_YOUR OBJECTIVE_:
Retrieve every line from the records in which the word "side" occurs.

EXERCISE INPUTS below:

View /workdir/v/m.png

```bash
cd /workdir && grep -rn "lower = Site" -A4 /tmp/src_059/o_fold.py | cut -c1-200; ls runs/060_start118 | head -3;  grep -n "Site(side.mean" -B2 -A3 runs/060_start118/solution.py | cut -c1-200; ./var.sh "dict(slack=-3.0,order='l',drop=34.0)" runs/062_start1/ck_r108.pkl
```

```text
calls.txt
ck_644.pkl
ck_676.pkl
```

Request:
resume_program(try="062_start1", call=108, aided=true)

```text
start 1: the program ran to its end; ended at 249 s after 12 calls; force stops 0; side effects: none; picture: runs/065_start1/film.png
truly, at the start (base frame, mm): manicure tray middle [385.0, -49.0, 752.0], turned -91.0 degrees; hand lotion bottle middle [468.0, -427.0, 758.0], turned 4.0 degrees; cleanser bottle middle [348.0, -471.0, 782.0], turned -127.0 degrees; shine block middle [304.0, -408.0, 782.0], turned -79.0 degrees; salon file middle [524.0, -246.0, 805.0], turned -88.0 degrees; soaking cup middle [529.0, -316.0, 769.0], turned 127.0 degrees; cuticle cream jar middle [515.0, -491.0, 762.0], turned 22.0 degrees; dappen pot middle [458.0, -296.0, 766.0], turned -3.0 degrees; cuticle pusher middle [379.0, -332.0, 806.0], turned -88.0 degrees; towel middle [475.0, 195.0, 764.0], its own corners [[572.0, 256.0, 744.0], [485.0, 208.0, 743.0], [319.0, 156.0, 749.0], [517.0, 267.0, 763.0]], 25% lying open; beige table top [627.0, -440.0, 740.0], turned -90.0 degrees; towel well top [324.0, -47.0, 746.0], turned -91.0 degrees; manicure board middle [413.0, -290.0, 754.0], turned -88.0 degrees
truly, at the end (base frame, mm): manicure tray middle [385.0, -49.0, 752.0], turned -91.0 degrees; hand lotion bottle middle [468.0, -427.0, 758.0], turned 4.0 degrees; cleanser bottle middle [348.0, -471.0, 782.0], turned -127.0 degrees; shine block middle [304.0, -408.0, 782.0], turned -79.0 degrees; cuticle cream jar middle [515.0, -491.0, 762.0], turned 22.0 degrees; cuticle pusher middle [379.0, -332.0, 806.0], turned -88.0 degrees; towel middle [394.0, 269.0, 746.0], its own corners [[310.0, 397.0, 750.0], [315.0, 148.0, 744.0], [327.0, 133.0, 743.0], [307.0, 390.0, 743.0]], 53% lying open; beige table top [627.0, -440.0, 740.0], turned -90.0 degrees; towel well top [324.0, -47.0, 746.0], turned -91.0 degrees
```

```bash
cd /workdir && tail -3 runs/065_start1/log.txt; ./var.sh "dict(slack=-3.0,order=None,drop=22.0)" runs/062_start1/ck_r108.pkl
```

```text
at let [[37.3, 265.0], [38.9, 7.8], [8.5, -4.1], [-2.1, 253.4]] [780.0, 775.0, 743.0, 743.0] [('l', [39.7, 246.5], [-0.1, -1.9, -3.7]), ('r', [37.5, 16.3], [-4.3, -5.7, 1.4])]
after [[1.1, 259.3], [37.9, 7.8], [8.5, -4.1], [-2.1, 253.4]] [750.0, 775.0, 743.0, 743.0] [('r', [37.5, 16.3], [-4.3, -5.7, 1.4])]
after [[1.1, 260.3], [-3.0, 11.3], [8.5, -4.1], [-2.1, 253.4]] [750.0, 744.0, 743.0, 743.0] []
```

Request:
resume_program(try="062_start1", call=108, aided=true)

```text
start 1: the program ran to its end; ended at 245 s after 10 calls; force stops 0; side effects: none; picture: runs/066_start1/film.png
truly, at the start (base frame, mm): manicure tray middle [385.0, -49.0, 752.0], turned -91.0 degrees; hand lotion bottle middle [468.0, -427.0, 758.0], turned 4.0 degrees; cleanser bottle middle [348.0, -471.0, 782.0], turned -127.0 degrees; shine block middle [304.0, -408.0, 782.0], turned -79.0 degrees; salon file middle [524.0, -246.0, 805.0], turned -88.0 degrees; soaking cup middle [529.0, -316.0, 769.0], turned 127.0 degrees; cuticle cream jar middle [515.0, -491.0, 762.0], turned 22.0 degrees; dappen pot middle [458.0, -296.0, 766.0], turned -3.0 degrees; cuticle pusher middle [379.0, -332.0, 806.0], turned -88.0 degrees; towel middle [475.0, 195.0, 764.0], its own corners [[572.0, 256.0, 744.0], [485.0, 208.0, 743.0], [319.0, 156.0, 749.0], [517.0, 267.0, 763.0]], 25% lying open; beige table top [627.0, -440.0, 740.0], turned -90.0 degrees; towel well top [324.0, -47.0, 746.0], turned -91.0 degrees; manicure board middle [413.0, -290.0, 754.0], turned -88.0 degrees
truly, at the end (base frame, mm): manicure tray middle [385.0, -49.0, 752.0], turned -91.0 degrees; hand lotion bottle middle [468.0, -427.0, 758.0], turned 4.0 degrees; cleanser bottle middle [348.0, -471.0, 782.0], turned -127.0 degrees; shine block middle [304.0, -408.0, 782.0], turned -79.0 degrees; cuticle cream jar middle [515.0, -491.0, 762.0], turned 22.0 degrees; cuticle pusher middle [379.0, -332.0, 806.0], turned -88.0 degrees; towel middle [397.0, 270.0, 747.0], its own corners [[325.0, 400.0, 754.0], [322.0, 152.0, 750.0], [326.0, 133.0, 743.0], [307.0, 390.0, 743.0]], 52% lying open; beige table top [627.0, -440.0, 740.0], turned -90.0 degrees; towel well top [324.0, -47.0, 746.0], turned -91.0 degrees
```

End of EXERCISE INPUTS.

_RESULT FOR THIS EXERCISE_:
cd /workdir && grep -rn "lower = Site" -A4 /tmp/src_059/o_fold.py | cut -c1-200; ls runs/060_start118 | head -3;  grep -n "Site(side.mean" -B2 -A3 runs/060_start118/solution.py | cut -c1-200; ./var.sh "dict(slack=-3.0,order='l',drop=34.0)" runs/062_start1/ck_r108.pkl
start 1: the program ran to its end; ended at 249 s after 12 calls; force stops 0; side effects: none; picture: runs/065_start1/film.png
start 1: the program ran to its end; ended at 245 s after 10 calls; force stops 0; side effects: none; picture: runs/066_start1/film.png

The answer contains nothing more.